Fwd: Day 3: out of sight of land

S/Y Cherish
Peter Gray
Fri 2 Dec 2016 18:10



Most of the crew report vivid dreams, trying to make sense of our cacooned little world and the strange bangs and thumps. It takes time to know our way round the boat and where the nearest hand hold is to counter the pitches and rolls. We pick up bruises as we rock around and it is exhausting. We all sleep much of the time off watch as we come to terms with the constant deep muscle adjustment that our bodies make to keep upright. Making a cup of tea can take half an hour; one hand for the boat, one to steady self. Sven fitted a set of fiddles or fids on the oven  hob which hold the pans stable. The cooker itself swings on a hinge so that it stays upright with the swing of the boat. The strange thing is the ocean doesn’t seem that big. We can only ever see to the horizon where the sky curves down to meet the sea so we exist in a dome. One dome follows on from the last like moving across a giant sheet of  bubble wrap.

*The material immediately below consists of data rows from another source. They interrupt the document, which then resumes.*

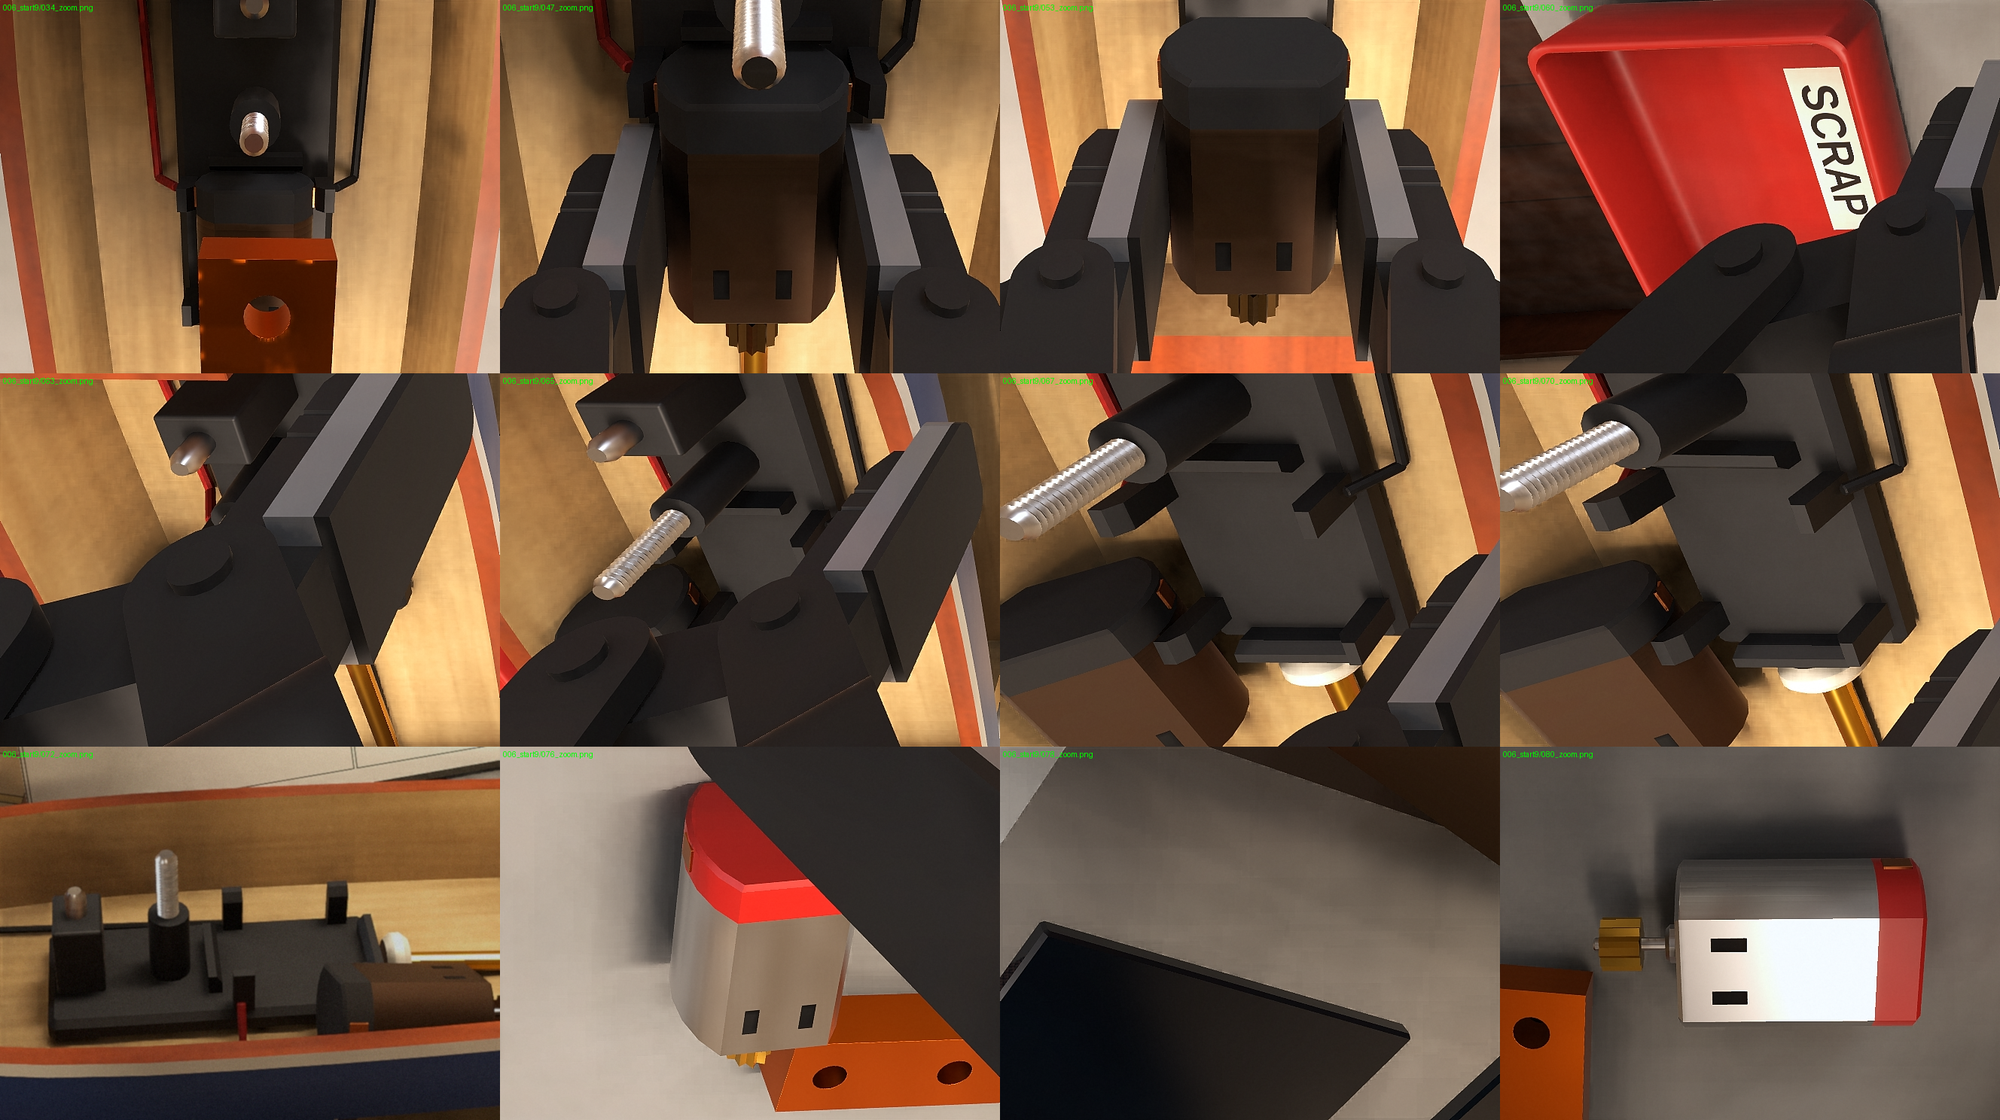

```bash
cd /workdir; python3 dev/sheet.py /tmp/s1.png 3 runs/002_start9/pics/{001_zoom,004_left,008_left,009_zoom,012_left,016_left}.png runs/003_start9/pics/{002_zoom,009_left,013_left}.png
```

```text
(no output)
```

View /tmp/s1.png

Doing well - no engine (other than to charge batteries and make water) so far and nearly 400 nautical miles (440 land miles) covered since departure. A word on electricity and water: we carry 4 big batteries (domestic batteries - there is a separate battery to start the engine)  to provide power for lights, radio, navigation instruments etc. Although we have solar panels, these will only just keep pace with demand during the day, so after a day or at most two, we need to charge up the domestic batteries every day or two. Ordinarily, we would use the generator, but this - as previously mentioned - is broken,so we have to use the main engine. The portable generator on the foredeck is for the nightmare scenario where the main engine fails.

As regards water, we are carrying 840 litres (nearly a tonne!) or fresh water in two tanks, plus emergency drinking water is 5 litre bottles. We could do the whole trip with this lot,but we would get pretty smelly, even with sea showers (a fresh water shower where you only use about two litres, instead of the 50 or so you might use at home). So we have a machine that converts sea water into drinkable but not very tasty fresh water. This requires a lot of power, though. So the plan is to gradually run down the tank water whilst reducing  the rate we use by making water, so that people can shower not too infrequently.